My whole point is don't chase diminishing returns if you can spend money in an area with linear scaling.

Even with less insulation than I will wind up with, the payback of an R value increase was only in the tens of dollars a year. I'm not sure if it is accurate because it calculated my HVAC costs at about $100/month. I'm not sure about that. Even if it was way off, it was still pretty obvious that adding solar to offset my energy bill makes more sense than spending a similar amount on insulation if I'm starting at R25.

It is said that 40% of HVAC cost is caused by air leaks but I'm intending to build very tight with continuous membranes, tape and liquid flashing, with spray foam to fill any hard to seal areas. Windows and doors should have good gasket seals and in a concrete wall that barely moves at all, I think they should remain pretty air-tight for longer than typical stick built construction. With HRVs, I think that 40% will only be about 10% or less for me.

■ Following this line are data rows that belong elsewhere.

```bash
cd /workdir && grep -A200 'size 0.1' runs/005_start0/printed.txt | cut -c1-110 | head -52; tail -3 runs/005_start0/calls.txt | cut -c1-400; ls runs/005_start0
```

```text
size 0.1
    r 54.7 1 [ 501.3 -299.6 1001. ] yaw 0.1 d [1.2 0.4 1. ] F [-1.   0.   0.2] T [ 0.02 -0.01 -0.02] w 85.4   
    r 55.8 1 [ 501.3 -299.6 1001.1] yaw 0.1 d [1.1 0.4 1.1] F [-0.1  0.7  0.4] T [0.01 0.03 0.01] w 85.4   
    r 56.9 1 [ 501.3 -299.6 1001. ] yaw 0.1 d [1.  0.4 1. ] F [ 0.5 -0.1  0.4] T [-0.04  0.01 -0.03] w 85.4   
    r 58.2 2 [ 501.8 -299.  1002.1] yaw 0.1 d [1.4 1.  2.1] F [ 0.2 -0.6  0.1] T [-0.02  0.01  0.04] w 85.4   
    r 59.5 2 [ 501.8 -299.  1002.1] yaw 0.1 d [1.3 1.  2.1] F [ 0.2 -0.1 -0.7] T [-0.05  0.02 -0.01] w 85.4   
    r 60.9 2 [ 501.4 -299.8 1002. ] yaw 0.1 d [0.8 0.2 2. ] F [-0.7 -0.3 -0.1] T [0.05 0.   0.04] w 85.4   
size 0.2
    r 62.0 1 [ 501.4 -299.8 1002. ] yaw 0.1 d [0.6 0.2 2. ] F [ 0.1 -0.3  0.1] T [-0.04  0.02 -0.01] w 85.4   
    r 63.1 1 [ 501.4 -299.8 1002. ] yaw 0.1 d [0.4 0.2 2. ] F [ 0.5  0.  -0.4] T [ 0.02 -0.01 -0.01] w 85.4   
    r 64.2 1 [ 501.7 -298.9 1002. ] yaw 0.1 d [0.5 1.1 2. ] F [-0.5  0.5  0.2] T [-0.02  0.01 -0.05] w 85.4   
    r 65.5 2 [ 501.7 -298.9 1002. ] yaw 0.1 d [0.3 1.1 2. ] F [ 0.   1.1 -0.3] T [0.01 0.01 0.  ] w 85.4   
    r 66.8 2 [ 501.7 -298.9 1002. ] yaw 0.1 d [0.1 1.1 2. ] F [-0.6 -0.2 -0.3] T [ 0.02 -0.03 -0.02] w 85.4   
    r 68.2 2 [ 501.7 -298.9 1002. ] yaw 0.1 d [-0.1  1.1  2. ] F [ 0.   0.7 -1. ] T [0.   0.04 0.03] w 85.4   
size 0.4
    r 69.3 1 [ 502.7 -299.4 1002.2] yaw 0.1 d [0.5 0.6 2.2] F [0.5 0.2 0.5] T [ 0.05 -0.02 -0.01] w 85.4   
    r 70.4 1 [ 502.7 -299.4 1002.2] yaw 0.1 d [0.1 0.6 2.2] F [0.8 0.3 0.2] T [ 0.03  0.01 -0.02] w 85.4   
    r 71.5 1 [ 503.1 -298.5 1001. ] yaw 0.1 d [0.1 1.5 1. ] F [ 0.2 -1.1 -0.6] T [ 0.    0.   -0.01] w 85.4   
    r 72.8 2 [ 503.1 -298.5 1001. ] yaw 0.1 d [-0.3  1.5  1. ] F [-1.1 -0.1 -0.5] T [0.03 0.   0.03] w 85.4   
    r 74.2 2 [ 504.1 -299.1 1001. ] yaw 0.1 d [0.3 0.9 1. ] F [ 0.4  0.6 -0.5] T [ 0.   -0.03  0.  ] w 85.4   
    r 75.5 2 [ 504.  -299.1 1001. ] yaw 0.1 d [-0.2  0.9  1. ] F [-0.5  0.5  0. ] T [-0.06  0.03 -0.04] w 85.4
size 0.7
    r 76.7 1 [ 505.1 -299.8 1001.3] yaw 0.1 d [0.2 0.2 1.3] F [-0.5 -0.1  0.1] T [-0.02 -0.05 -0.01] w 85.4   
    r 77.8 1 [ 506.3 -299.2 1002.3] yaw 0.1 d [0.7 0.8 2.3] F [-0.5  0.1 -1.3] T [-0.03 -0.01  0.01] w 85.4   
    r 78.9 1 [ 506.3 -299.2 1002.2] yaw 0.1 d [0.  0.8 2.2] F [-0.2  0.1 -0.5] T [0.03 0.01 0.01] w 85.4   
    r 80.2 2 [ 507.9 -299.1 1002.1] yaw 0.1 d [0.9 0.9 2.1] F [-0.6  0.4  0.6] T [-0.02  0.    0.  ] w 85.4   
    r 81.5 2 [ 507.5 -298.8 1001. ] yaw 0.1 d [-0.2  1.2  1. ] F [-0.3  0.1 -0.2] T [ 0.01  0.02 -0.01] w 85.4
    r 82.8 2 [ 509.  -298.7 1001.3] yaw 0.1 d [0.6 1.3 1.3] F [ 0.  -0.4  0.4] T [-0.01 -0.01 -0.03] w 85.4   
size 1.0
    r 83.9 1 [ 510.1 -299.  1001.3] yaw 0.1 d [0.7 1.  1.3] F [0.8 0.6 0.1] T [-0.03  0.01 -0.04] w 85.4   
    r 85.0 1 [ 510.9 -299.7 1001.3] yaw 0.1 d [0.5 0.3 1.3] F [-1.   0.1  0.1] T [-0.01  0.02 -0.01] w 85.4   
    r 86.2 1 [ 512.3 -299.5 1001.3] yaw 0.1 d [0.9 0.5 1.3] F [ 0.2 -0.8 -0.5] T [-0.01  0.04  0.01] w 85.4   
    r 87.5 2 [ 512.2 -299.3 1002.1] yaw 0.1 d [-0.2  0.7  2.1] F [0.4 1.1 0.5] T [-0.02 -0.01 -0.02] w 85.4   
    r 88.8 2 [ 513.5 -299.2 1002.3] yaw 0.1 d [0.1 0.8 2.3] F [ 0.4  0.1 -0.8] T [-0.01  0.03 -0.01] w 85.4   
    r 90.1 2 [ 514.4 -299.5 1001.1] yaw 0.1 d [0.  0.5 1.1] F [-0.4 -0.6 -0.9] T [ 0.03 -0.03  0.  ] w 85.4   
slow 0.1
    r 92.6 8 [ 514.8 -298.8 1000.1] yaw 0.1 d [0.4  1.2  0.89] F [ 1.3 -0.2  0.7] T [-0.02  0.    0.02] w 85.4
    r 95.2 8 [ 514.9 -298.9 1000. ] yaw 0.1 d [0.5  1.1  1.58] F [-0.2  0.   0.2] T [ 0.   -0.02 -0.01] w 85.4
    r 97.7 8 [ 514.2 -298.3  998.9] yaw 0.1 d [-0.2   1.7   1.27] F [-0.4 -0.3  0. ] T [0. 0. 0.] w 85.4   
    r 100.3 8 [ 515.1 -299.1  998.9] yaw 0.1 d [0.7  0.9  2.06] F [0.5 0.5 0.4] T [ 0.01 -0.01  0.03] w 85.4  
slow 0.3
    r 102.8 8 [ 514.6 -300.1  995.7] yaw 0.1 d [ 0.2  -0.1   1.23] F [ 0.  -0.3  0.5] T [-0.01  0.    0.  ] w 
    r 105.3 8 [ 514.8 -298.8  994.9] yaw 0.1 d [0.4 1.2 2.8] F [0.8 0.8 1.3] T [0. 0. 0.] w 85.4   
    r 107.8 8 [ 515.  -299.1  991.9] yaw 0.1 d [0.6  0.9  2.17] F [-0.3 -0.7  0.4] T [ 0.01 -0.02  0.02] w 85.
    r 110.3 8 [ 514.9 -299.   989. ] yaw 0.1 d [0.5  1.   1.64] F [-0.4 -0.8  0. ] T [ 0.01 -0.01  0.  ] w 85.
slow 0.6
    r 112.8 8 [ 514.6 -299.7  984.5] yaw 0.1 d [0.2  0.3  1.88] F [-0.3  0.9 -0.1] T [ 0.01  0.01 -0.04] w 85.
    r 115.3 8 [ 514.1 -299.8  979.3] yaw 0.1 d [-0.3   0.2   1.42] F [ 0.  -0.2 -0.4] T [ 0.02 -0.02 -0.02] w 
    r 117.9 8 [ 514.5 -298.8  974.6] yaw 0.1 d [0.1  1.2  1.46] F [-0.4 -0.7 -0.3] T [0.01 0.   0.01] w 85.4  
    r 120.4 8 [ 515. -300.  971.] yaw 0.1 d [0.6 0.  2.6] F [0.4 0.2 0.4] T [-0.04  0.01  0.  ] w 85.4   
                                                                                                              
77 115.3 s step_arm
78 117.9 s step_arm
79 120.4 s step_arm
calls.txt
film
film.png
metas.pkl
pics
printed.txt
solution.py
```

It is also said that going from R8 to R32 only reduces HVAC cost about 70%. I'm most of the way to R32 and should have the air leak issue pretty much under control so I think I'm going to do as well as typical construction with super insulation and then add solar on top of that to zero it out or go net positive.

I think everyone should use those calculators but they should also be realistic about the paybacks. Throwing insulation at the problem might work in some places but it isn't a panacea because it predictably has diminishing returns.

Maybe I'm spoiled because the path seems obvious and easy for me and I can count on good solar production even if my array isn't aimed perfectly.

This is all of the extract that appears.